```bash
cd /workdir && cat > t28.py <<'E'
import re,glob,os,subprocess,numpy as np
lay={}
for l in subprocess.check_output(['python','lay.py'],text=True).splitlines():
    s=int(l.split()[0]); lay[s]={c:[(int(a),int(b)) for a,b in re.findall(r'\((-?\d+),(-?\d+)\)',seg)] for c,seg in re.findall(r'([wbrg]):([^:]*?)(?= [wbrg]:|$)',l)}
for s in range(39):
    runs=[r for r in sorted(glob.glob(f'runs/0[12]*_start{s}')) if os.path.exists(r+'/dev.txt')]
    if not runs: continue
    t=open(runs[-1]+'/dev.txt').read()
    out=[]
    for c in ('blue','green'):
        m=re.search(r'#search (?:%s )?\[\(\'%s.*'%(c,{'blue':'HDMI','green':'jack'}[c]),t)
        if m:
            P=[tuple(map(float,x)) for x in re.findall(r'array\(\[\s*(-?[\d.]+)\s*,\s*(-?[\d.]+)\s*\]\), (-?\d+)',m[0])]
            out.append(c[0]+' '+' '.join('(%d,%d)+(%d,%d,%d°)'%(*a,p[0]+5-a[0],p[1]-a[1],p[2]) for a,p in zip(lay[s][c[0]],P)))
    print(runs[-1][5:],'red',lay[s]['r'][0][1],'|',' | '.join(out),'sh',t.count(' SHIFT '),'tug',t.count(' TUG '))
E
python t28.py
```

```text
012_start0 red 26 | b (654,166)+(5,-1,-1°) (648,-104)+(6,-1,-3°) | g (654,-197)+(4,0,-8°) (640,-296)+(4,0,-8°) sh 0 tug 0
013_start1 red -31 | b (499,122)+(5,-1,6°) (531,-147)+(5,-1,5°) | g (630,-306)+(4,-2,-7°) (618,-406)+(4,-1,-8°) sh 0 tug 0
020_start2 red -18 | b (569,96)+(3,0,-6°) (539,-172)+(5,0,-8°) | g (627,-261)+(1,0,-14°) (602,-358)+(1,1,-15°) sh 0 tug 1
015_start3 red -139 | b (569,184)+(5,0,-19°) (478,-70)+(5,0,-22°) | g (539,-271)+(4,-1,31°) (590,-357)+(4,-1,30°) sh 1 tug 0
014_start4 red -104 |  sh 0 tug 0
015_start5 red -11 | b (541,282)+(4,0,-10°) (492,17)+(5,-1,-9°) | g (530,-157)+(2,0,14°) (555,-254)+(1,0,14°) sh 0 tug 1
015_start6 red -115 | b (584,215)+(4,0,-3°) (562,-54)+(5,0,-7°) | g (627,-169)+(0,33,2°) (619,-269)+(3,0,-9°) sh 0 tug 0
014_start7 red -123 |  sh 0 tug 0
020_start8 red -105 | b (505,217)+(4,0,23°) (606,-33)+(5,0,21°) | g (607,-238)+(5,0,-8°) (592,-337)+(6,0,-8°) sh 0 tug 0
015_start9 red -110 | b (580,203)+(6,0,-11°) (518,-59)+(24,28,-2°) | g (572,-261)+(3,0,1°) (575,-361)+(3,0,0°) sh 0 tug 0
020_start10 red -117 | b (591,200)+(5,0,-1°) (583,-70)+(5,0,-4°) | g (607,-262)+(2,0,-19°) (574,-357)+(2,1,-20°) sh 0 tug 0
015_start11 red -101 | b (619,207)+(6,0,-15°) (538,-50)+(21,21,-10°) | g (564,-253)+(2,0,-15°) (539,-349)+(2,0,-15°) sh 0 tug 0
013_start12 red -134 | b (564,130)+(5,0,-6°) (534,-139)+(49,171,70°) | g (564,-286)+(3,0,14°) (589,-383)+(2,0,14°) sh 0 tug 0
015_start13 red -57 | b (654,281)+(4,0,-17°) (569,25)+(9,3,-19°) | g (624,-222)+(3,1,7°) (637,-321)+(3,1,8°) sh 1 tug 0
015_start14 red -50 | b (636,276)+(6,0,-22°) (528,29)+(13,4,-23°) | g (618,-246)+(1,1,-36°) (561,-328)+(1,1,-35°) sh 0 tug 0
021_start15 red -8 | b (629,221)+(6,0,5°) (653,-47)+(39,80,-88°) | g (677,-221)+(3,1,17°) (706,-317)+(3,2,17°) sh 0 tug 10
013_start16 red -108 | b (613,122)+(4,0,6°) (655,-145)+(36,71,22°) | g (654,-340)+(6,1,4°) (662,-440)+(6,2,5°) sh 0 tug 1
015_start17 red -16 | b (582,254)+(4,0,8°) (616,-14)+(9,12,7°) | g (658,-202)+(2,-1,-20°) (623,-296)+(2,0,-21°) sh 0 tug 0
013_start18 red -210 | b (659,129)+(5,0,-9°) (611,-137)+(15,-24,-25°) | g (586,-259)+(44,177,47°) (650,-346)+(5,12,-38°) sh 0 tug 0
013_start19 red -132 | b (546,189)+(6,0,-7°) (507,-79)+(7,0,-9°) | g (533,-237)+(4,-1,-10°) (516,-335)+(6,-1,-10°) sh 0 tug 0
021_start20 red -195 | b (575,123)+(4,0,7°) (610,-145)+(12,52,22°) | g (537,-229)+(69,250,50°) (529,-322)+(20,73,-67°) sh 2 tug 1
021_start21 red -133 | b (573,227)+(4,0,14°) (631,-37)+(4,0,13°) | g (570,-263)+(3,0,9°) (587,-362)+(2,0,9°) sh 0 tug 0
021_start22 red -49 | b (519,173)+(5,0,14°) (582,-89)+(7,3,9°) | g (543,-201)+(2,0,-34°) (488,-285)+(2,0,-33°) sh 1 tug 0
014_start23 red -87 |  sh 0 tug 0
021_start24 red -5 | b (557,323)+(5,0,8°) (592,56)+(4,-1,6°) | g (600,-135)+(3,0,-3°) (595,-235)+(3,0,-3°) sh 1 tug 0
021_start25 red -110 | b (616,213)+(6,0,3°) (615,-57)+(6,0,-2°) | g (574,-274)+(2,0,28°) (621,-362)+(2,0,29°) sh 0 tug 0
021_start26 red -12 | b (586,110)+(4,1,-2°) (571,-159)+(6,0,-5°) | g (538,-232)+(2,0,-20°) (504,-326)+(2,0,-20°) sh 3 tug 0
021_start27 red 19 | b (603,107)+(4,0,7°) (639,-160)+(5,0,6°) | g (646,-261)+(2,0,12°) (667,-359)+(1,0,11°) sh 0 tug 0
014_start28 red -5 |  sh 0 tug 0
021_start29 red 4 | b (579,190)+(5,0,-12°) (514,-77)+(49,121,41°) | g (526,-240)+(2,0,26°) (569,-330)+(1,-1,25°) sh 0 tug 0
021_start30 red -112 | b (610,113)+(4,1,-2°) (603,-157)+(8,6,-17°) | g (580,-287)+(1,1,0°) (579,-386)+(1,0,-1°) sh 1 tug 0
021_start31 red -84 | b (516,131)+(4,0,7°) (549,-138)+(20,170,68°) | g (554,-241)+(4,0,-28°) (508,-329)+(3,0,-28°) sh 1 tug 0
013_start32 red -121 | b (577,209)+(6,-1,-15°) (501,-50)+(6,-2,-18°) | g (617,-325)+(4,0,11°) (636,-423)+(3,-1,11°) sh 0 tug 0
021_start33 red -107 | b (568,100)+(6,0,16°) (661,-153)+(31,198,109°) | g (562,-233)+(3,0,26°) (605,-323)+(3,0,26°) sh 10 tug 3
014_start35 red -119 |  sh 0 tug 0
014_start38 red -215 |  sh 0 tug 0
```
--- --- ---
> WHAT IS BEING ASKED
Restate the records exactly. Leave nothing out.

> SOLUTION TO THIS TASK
```bash
cd /workdir && cat > t28.py <<'E'
import re,glob,os,subprocess,numpy as np
lay={}
for l in subprocess.check_output(['python','lay.py'],text=True).splitlines():
    s=int(l.split()[0]); lay[s]={c:[(int(a),int(b)) for a,b in re.findall(r'\((-?\d+),(-?\d+)\)',seg)] for c,seg in re.findall(r'([wbrg]):([^:]*?)(?= [wbrg]:|$)',l)}
for s in range(39):
    runs=[r for r in sorted(glob.glob(f'runs/0[12]*_start{s}')) if os.path.exists(r+'/dev.txt')]
    if not runs: continue
    t=open(runs[-1]+'/dev.txt').read()
    out=[]
    for c in ('blue','green'):
        m=re.search(r'#search (?:%s )?\[\(\'%s.*'%(c,{'blue':'HDMI','green':'jack'}[c]),t)
        if m:
            P=[tuple(map(float,x)) for x in re.findall(r'array\(\[\s*(-?[\d.]+)\s*,\s*(-?[\d.]+)\s*\]\), (-?\d+)',m[0])]
            out.append(c[0]+' '+' '.join('(%d,%d)+(%d,%d,%d°)'%(*a,p[0]+5-a[0],p[1]-a[1],p[2]) for a,p in zip(lay[s][c[0]],P)))
    print(runs[-1][5:],'red',lay[s]['r'][0][1],'|',' | '.join(out),'sh',t.count(' SHIFT '),'tug',t.count(' TUG '))
E
python t28.py
```

```text
012_start0 red 26 | b (654,166)+(5,-1,-1°) (648,-104)+(6,-1,-3°) | g (654,-197)+(4,0,-8°) (640,-296)+(4,0,-8°) sh 0 tug 0
013_start1 red -31 | b (499,122)+(5,-1,6°) (531,-147)+(5,-1,5°) | g (630,-306)+(4,-2,-7°) (618,-406)+(4,-1,-8°) sh 0 tug 0
020_start2 red -18 | b (569,96)+(3,0,-6°) (539,-172)+(5,0,-8°) | g (627,-261)+(1,0,-14°) (602,-358)+(1,1,-15°) sh 0 tug 1
015_start3 red -139 | b (569,184)+(5,0,-19°) (478,-70)+(5,0,-22°) | g (539,-271)+(4,-1,31°) (590,-357)+(4,-1,30°) sh 1 tug 0
014_start4 red -104 |  sh 0 tug 0
015_start5 red -11 | b (541,282)+(4,0,-10°) (492,17)+(5,-1,-9°) | g (530,-157)+(2,0,14°) (555,-254)+(1,0,14°) sh 0 tug 1
015_start6 red -115 | b (584,215)+(4,0,-3°) (562,-54)+(5,0,-7°) | g (627,-169)+(0,33,2°) (619,-269)+(3,0,-9°) sh 0 tug 0
014_start7 red -123 |  sh 0 tug 0
020_start8 red -105 | b (505,217)+(4,0,23°) (606,-33)+(5,0,21°) | g (607,-238)+(5,0,-8°) (592,-337)+(6,0,-8°) sh 0 tug 0
015_start9 red -110 | b (580,203)+(6,0,-11°) (518,-59)+(24,28,-2°) | g (572,-261)+(3,0,1°) (575,-361)+(3,0,0°) sh 0 tug 0
020_start10 red -117 | b (591,200)+(5,0,-1°) (583,-70)+(5,0,-4°) | g (607,-262)+(2,0,-19°) (574,-357)+(2,1,-20°) sh 0 tug 0
015_start11 red -101 | b (619,207)+(6,0,-15°) (538,-50)+(21,21,-10°) | g (564,-253)+(2,0,-15°) (539,-349)+(2,0,-15°) sh 0 tug 0
013_start12 red -134 | b (564,130)+(5,0,-6°) (534,-139)+(49,171,70°) | g (564,-286)+(3,0,14°) (589,-383)+(2,0,14°) sh 0 tug 0
015_start13 red -57 | b (654,281)+(4,0,-17°) (569,25)+(9,3,-19°) | g (624,-222)+(3,1,7°) (637,-321)+(3,1,8°) sh 1 tug 0
015_start14 red -50 | b (636,276)+(6,0,-22°) (528,29)+(13,4,-23°) | g (618,-246)+(1,1,-36°) (561,-328)+(1,1,-35°) sh 0 tug 0
021_start15 red -8 | b (629,221)+(6,0,5°) (653,-47)+(39,80,-88°) | g (677,-221)+(3,1,17°) (706,-317)+(3,2,17°) sh 0 tug 10
013_start16 red -108 | b (613,122)+(4,0,6°) (655,-145)+(36,71,22°) | g (654,-340)+(6,1,4°) (662,-440)+(6,2,5°) sh 0 tug 1
015_start17 red -16 | b (582,254)+(4,0,8°) (616,-14)+(9,12,7°) | g (658,-202)+(2,-1,-20°) (623,-296)+(2,0,-21°) sh 0 tug 0
013_start18 red -210 | b (659,129)+(5,0,-9°) (611,-137)+(15,-24,-25°) | g (586,-259)+(44,177,47°) (650,-346)+(5,12,-38°) sh 0 tug 0
013_start19 red -132 | b (546,189)+(6,0,-7°) (507,-79)+(7,0,-9°) | g (533,-237)+(4,-1,-10°) (516,-335)+(6,-1,-10°) sh 0 tug 0
021_start20 red -195 | b (575,123)+(4,0,7°) (610,-145)+(12,52,22°) | g (537,-229)+(69,250,50°) (529,-322)+(20,73,-67°) sh 2 tug 1
021_start21 red -133 | b (573,227)+(4,0,14°) (631,-37)+(4,0,13°) | g (570,-263)+(3,0,9°) (587,-362)+(2,0,9°) sh 0 tug 0
021_start22 red -49 | b (519,173)+(5,0,14°) (582,-89)+(7,3,9°) | g (543,-201)+(2,0,-34°) (488,-285)+(2,0,-33°) sh 1 tug 0
014_start23 red -87 |  sh 0 tug 0
021_start24 red -5 | b (557,323)+(5,0,8°) (592,56)+(4,-1,6°) | g (600,-135)+(3,0,-3°) (595,-235)+(3,0,-3°) sh 1 tug 0
021_start25 red -110 | b (616,213)+(6,0,3°) (615,-57)+(6,0,-2°) | g (574,-274)+(2,0,28°) (621,-362)+(2,0,29°) sh 0 tug 0
021_start26 red -12 | b (586,110)+(4,1,-2°) (571,-159)+(6,0,-5°) | g (538,-232)+(2,0,-20°) (504,-326)+(2,0,-20°) sh 3 tug 0
021_start27 red 19 | b (603,107)+(4,0,7°) (639,-160)+(5,0,6°) | g (646,-261)+(2,0,12°) (667,-359)+(1,0,11°) sh 0 tug 0
014_start28 red -5 |  sh 0 tug 0
021_start29 red 4 | b (579,190)+(5,0,-12°) (514,-77)+(49,121,41°) | g (526,-240)+(2,0,26°) (569,-330)+(1,-1,25°) sh 0 tug 0
021_start30 red -112 | b (610,113)+(4,1,-2°) (603,-157)+(8,6,-17°) | g (580,-287)+(1,1,0°) (579,-386)+(1,0,-1°) sh 1 tug 0
021_start31 red -84 | b (516,131)+(4,0,7°) (549,-138)+(20,170,68°) | g (554,-241)+(4,0,-28°) (508,-329)+(3,0,-28°) sh 1 tug 0
013_start32 red -121 | b (577,209)+(6,-1,-15°) (501,-50)+(6,-2,-18°) | g (617,-325)+(4,0,11°) (636,-423)+(3,-1,11°) sh 0 tug 0
021_start33 red -107 | b (568,100)+(6,0,16°) (661,-153)+(31,198,109°) | g (562,-233)+(3,0,26°) (605,-323)+(3,0,26°) sh 10 tug 3
014_start35 red -119 |  sh 0 tug 0
014_start38 red -215 |  sh 0 tug 0
```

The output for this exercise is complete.